Madalyn “Maddie” Sapia, a junior at Central High School in Brooksville, is the Hernando School District’s sole Sunshine State Scholar for the year 2023 and one of only 28 Florida students to earn this esteemed honor this year.
This honor, awarded at the 26th annual Sunshine State Scholars conference, entitles Sapia, 16, to earn a one-year scholarship from the Florida Department of Education (FLDOE). The Sunshine State Scholars program is funded by State Farm and the Florida Prepaid College Foundation. It is a collaboration among the FLDOE, the Florida Education Foundation, the Florida College System, the State University System of Florida, and the Independent Colleges & Universities of Florida. Each year, Florida school districts nominate their top junior STEM students for the scholarship. The scholars convene for a two-day conference to be recognized for their academic achievements, and they participate in a tough “think tank” problem-solving activity.
“When I found out I was Hernando County’s Sunshine State Scholar, I felt so honored and almost undeserving of the opportunity. I also didn’t fully understand how much valuable information I would gain from attending the conference in terms of college opportunities and planning,” shared Madalyn Sapia. “When I first found out, I simply wanted to represent my school and county to the best of my ability.”
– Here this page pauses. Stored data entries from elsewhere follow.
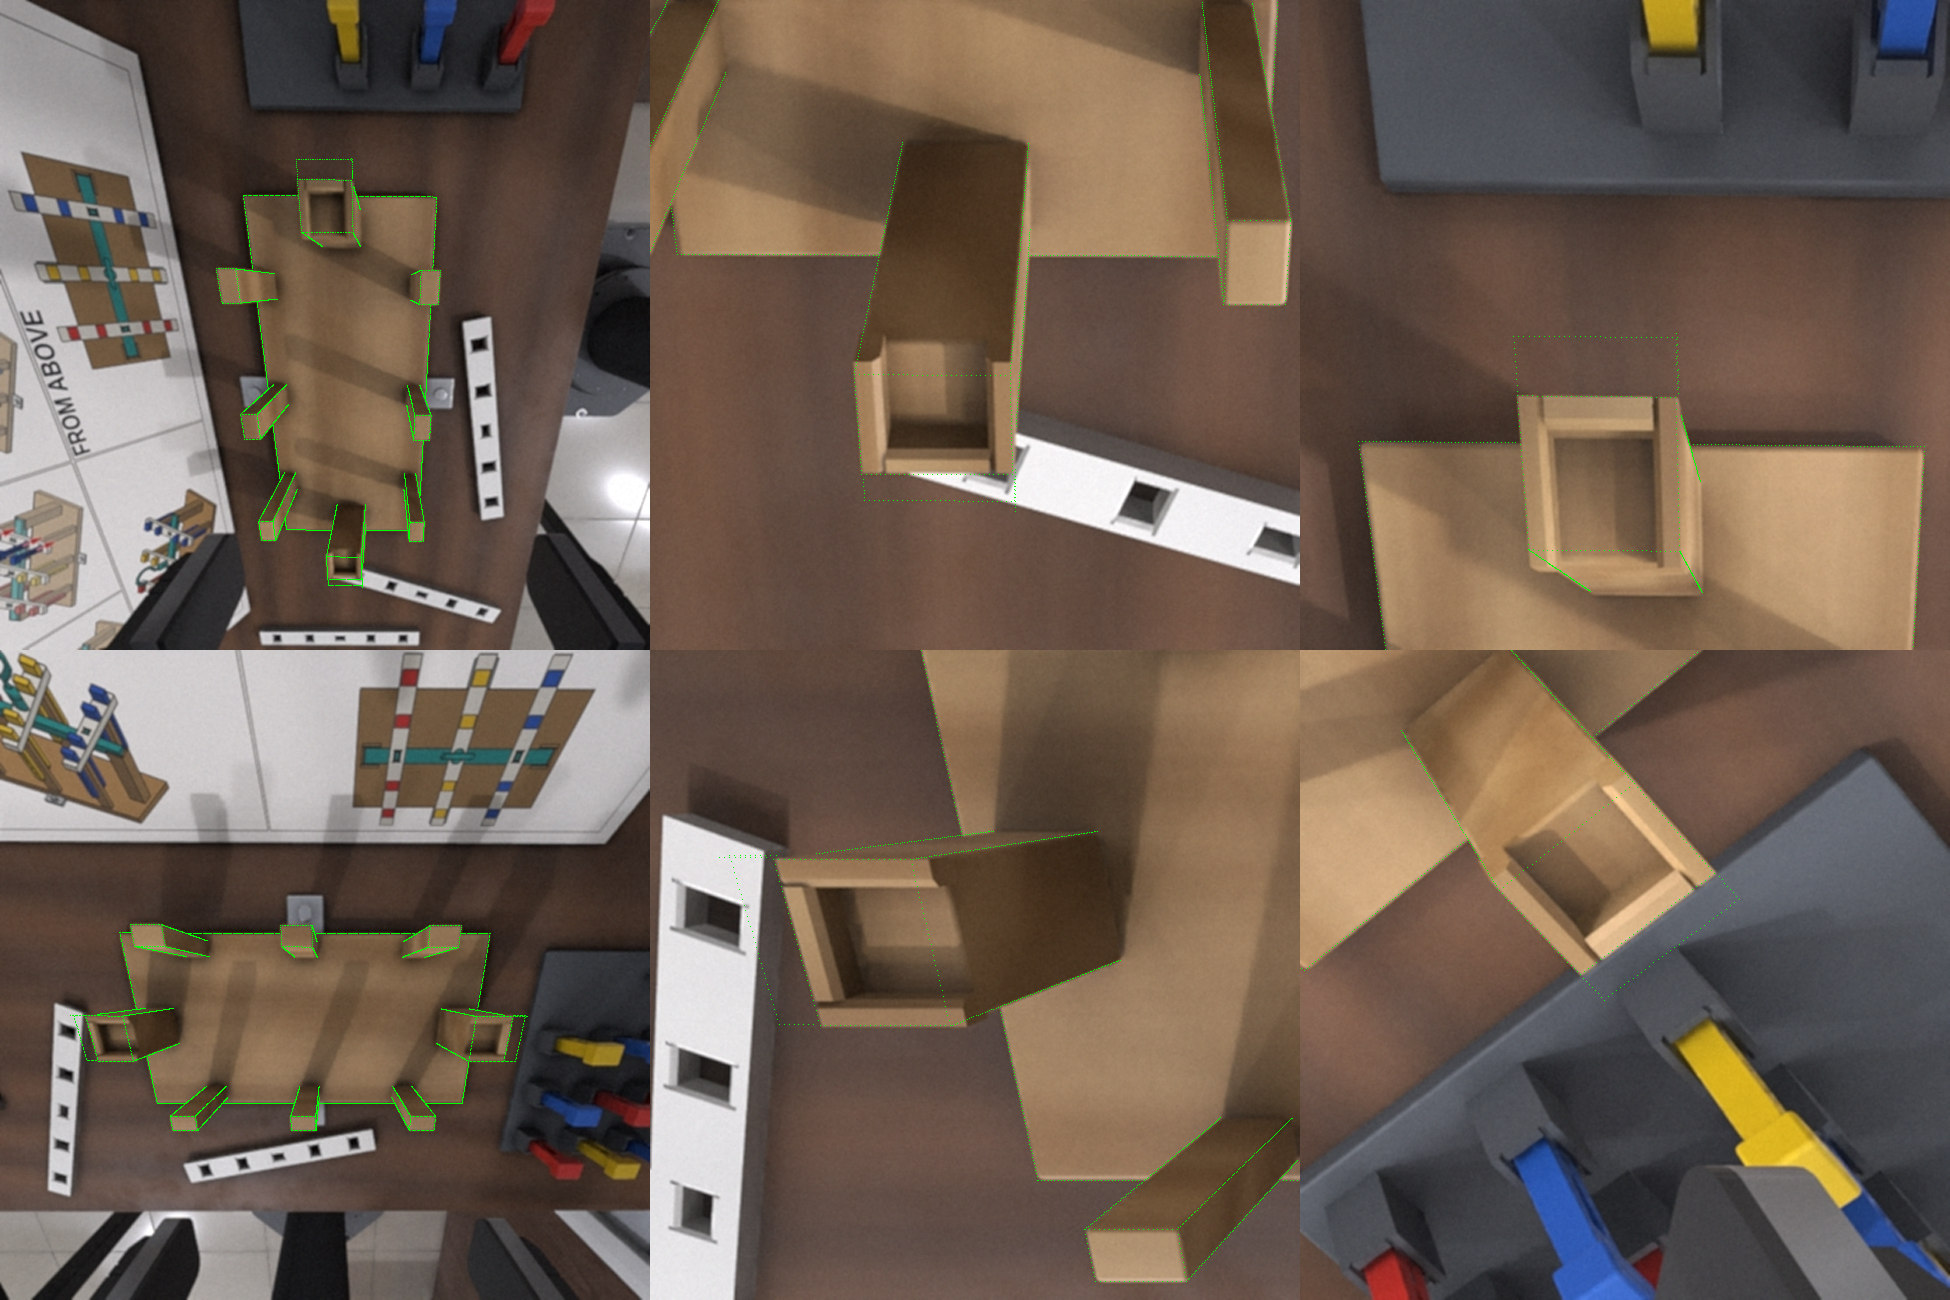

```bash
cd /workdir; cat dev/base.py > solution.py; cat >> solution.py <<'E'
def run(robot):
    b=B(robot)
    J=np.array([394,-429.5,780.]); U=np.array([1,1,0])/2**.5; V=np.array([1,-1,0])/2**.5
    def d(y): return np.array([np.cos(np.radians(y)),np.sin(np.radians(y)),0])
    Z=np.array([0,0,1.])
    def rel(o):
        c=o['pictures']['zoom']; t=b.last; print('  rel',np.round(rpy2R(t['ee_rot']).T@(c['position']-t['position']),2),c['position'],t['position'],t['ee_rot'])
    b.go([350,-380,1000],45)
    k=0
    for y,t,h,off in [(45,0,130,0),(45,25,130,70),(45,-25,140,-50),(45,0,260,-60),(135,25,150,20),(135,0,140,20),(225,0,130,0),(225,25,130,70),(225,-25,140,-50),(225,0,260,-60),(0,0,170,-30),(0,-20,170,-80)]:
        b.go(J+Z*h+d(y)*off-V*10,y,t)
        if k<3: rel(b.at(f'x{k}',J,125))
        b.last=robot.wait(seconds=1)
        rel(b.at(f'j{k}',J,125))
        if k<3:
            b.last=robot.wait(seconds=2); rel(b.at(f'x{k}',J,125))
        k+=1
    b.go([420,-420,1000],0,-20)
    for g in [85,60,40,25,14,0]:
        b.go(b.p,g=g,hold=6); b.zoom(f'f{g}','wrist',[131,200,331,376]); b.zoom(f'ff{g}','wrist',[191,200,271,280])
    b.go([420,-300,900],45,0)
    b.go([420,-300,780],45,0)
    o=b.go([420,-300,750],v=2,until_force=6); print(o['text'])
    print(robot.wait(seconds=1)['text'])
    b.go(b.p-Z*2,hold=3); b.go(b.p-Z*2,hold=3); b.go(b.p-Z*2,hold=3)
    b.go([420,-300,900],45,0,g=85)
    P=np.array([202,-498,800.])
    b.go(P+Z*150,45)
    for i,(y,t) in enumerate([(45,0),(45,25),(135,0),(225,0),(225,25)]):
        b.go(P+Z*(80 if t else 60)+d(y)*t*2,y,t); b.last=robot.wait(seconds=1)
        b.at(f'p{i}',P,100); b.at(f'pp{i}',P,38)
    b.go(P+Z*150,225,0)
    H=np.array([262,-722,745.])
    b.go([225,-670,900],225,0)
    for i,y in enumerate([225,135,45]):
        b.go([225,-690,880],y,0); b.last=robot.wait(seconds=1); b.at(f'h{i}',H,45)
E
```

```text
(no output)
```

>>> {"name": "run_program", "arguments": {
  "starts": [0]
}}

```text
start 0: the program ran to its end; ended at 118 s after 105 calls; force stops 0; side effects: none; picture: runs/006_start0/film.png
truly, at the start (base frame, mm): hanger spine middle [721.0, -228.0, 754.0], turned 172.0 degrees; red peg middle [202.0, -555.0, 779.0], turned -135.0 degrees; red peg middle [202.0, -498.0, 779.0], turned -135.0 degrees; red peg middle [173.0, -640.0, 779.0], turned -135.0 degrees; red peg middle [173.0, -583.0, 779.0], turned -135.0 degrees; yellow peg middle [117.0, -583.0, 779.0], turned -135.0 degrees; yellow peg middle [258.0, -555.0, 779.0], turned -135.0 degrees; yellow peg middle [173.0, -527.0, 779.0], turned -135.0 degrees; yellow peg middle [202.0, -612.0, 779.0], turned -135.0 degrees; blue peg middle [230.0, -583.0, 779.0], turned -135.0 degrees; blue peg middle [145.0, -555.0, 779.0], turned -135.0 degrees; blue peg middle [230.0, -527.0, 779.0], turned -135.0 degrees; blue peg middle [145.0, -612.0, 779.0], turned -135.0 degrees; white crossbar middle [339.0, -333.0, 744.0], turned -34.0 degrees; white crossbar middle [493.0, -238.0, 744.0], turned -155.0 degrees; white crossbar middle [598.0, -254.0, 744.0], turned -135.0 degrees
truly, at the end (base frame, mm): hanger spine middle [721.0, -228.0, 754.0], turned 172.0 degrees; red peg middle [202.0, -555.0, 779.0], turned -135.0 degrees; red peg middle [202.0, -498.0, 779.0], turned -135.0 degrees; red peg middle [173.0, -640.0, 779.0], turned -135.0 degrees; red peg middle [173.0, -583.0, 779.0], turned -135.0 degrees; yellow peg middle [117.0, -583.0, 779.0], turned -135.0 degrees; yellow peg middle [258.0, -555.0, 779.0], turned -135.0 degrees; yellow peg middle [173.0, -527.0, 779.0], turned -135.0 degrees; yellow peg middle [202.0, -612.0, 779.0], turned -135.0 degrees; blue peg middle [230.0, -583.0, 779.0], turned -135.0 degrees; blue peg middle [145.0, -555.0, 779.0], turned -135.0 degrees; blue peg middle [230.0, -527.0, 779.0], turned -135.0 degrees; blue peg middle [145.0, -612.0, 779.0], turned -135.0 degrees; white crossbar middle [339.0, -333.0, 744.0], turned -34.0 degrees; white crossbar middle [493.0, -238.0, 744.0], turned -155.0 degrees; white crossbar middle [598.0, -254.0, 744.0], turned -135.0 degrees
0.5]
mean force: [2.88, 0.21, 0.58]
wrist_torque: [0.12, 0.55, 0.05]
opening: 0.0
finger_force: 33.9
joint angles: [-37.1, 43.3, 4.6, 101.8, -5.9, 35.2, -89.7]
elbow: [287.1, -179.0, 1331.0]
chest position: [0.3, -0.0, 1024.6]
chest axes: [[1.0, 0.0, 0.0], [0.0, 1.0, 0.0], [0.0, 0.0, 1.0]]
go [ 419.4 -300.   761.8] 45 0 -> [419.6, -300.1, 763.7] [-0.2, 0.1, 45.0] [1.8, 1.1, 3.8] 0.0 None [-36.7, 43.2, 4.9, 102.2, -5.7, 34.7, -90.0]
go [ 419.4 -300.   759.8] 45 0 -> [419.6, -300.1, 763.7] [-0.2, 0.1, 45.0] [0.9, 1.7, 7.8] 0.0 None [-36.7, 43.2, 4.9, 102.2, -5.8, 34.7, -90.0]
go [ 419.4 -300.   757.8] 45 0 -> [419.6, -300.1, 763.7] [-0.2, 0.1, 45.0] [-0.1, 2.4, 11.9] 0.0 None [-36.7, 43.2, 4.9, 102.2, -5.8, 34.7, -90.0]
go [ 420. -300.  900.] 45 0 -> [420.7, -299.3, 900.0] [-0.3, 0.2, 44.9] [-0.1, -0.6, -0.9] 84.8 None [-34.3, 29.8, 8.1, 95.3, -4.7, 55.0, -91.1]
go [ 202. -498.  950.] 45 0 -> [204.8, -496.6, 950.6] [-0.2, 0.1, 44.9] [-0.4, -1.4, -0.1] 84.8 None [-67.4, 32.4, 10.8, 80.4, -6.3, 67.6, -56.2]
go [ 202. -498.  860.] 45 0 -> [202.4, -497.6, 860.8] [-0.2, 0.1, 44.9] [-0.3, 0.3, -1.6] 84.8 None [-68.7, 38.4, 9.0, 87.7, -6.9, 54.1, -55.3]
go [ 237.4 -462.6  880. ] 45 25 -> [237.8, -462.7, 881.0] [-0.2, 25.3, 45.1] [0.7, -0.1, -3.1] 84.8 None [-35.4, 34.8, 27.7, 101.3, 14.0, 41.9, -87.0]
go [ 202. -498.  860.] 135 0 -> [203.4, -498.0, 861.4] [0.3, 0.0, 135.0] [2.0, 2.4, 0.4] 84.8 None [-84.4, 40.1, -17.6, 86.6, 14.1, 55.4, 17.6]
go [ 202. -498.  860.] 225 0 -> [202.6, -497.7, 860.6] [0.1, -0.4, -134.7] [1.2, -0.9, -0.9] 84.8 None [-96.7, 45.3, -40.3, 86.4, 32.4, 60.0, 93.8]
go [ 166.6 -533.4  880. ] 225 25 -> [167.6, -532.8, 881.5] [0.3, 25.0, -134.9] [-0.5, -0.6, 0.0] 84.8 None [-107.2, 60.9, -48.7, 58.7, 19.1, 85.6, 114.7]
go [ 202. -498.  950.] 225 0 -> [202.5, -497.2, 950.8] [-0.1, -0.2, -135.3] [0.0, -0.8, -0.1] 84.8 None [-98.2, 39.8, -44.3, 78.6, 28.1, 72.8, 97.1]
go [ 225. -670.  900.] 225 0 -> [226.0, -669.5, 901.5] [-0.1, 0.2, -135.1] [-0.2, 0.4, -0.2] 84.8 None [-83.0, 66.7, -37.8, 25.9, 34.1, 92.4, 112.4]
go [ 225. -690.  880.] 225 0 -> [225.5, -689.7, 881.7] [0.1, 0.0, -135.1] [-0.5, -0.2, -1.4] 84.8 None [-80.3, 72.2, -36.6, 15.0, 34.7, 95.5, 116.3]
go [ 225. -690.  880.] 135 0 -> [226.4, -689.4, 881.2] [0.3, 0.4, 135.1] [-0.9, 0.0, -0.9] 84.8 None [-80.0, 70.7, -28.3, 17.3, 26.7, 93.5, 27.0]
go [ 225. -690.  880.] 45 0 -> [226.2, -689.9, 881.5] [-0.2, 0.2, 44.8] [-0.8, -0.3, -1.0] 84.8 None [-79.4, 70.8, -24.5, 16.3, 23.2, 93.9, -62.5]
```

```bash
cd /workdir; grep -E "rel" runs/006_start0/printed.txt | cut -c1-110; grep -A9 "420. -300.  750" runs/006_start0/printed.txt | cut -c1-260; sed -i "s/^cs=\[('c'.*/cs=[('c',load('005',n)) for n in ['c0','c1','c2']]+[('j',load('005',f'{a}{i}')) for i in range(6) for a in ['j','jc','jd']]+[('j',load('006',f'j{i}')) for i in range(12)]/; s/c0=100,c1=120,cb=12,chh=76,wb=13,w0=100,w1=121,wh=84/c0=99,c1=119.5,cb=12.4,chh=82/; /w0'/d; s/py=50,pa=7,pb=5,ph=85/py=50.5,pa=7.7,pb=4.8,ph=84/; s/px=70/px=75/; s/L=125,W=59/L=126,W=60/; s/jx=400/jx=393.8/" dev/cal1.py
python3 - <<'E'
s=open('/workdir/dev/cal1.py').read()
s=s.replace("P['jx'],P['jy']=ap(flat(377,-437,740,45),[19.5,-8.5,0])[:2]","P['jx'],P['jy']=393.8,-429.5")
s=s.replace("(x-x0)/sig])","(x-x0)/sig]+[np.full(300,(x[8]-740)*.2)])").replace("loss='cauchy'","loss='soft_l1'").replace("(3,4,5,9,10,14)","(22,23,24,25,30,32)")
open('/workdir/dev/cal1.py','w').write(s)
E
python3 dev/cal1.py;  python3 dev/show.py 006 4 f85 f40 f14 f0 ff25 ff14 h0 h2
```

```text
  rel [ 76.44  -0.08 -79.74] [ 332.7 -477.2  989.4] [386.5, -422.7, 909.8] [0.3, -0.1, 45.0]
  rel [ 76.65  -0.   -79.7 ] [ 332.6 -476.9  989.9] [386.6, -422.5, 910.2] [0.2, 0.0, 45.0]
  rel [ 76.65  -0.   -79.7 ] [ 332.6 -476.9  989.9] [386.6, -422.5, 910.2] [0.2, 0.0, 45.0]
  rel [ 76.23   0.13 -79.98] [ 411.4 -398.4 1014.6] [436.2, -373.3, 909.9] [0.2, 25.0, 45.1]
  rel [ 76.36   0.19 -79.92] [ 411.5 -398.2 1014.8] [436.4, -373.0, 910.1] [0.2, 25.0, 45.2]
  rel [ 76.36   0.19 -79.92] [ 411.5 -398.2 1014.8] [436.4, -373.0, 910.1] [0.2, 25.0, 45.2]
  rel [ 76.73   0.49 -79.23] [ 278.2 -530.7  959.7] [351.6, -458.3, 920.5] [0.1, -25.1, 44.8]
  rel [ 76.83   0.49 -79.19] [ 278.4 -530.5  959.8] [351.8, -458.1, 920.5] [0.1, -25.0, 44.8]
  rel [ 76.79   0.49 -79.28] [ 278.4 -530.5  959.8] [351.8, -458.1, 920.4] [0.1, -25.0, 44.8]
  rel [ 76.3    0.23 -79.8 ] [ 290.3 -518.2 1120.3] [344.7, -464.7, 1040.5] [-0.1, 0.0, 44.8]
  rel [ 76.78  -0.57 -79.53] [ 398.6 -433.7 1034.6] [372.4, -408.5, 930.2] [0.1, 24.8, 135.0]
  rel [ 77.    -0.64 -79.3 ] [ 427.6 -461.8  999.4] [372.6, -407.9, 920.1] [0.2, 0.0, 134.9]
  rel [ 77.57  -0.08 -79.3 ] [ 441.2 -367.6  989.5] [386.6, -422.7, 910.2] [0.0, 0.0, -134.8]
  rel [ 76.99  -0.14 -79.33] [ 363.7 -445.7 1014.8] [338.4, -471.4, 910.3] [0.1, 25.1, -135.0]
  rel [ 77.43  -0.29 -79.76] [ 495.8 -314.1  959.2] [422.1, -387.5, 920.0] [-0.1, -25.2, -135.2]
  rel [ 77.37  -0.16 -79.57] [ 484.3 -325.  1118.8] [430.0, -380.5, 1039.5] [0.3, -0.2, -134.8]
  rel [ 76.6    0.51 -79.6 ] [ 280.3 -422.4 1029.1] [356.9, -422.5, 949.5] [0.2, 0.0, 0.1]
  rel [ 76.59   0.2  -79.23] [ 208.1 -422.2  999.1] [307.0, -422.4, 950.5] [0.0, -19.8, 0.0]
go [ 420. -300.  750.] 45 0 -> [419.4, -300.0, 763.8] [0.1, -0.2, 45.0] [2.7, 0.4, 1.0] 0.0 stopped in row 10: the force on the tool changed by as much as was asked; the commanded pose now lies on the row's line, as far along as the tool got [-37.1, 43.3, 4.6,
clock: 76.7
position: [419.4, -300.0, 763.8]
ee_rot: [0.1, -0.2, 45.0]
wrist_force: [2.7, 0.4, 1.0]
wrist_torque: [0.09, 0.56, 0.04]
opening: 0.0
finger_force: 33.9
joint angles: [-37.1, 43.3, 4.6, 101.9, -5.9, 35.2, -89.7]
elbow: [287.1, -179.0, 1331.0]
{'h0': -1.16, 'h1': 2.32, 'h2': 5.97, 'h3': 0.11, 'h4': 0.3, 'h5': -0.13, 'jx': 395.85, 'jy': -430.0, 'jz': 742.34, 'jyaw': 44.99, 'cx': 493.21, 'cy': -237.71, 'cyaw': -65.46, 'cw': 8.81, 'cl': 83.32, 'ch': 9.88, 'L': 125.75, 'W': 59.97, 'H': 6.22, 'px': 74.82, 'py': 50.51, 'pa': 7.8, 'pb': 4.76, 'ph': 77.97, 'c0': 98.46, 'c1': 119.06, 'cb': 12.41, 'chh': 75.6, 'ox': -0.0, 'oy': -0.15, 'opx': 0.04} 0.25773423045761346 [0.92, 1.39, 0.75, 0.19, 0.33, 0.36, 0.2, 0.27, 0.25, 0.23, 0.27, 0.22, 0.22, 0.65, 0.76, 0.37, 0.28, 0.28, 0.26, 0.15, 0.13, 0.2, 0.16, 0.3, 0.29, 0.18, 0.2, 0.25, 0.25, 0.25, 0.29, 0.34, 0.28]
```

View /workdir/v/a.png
Since her sophomore year, Sapia has ‘aced’ the Advanced International Certificate of Education (AICE) STEM studies program at Central. The AICE program is an English language curriculum offered through Cambridge International to students in the higher levels of secondary school, intended to prepare them for an honors program during tertiary education.
Sapia launched her STEM studies through her involvement in Central’s AICE marine science course with Teacher Robert Berger.
“This class was what really inspired me to look into the field of marine science,” she said. “And I give my thanks to Mr. Berger for making this topic interesting and sparking my interest in the field.”
Berger returns the praise, saying that Sapia was the only student to score an “A” on the AICE Marine Science Exam last year. “She is one of my all-time top students. Her average remained at 100% throughout the year. She was always highly motivated,” he said. “In addition to her outstanding academic performance, she is a very nice person. Maddie was the ideal student in every way imaginable.”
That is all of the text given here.